As such, I decided to research nostalgia. I learned that it was mostly a longing for distant, more carefree and happier times. Ah, no wonder, as a pressured teenager and adult, I often found myself wanting to climb back to the safety of a womblike past in the Bronx, cradled in my mother’s arms: a time when I enjoyed the security and stability of my parents’ love with greater assurance than I would ever have again.
Nor was I alone in this mecca of my making as I discovered. I thought of the music I grew up with from the 1960s to ’80s — whether it was the Beatles singing about the lost joys of “Yesterday” or Madonna musing on what “used to be my playground.” In fact, I wanted to address American nostalgia for the past found in such popular shows as Happy Days, Wonder Years, or That Seventies Show as the world sped towards “the new millennium,” but knew it would take even more space. With my piece already running 9 minutes long, I nixed the idea: I did not want an unwieldy mess. (Remember, never lose focus!)
Nonetheless, I had an important point to make — that nostalgia is not useless and self-indulgent. There is indeed a purpose for it in our lives! This is where I wove together self-analysis, a knowledge of literature, and research to create an effective conclusion:
That’s when it fully struck me that all the distant, younger me’s did have a role in shaping the adult me–that the child is indeed the mother of the woman, to put a twist on Wordsworth’s famous words. There was the childish me admiring paintings in Mom’s art books, as if pining for a distant past. There was the adolescent me pining for my childhood past while taking a new interest in distant ages…. These were all undeniably me.
This sense of progress–this realization that we have grown–arising from our wistful recollections could well be one of the benefits of nostalgia according to psychologist Dr. Sedikides, who observes that when we focus on the past in an existential way–”what has my life meant?” — we can “potentially benefit.” Dr. Batcho makes similar claims that “Nostalgia is like a measurement. It’s a way we keep track of things, we monitor progress through life.”

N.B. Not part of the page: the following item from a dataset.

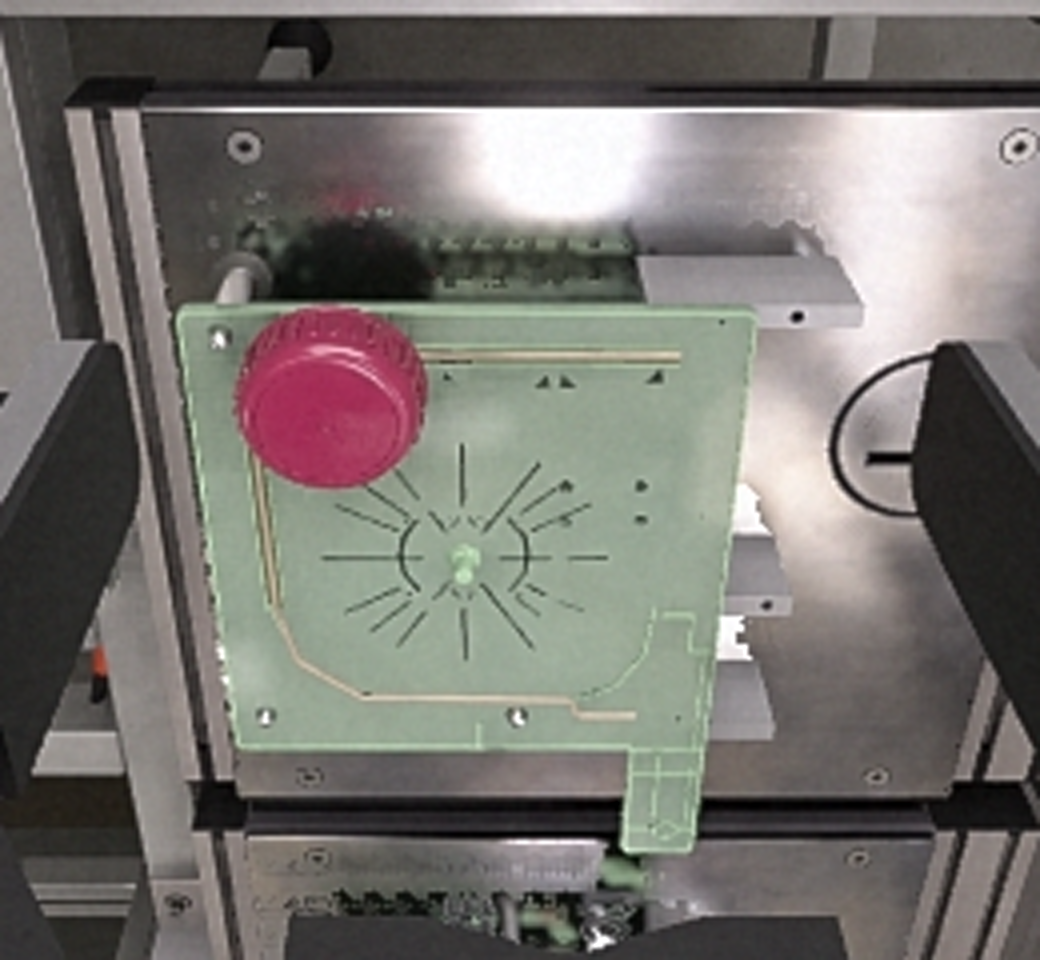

Nostalgia then is a home away from home–one that acknowledges our love for a past that can never be retrieved: but one that also reminds us how all that we’ve felt, believed, and longed for along our path of life remain as meaningful as ever even if configured differently through the years.
It is knowing we contain multitudes of our past selves. And that somehow, some way, we’ve managed to weather all the storms we’ve encountered to move onto the next phase of life even when we long for the past.
I recall thinking to myself after writing these paragraphs, with its references to important thinkers across the centuries, that I had knocked it out of the park. It was the first time I had felt something so strongly since writing my senior AP English thesis in high school decades ago — the last time I had written anything remotely resembling a personal essay to be read by others. It was the time that the teacher wrote, “This is the best senior thesis I’ve read in 20 years.”
I should add that the boost did not come immediately. Even as I felt slightly disappointed not to be notified of one the next day, I shrugged it aside. Maybe I may not get one now, I thought to myself, but I’m pretty damn sure I will get one for another piece. I am that good! (This is why I don’t believe in imposter syndrome: you’re either good or you’re not — but I’ll save this for another story!) In fact, the boost came two days after that for the following piece written two weeks later for Middle-Pause.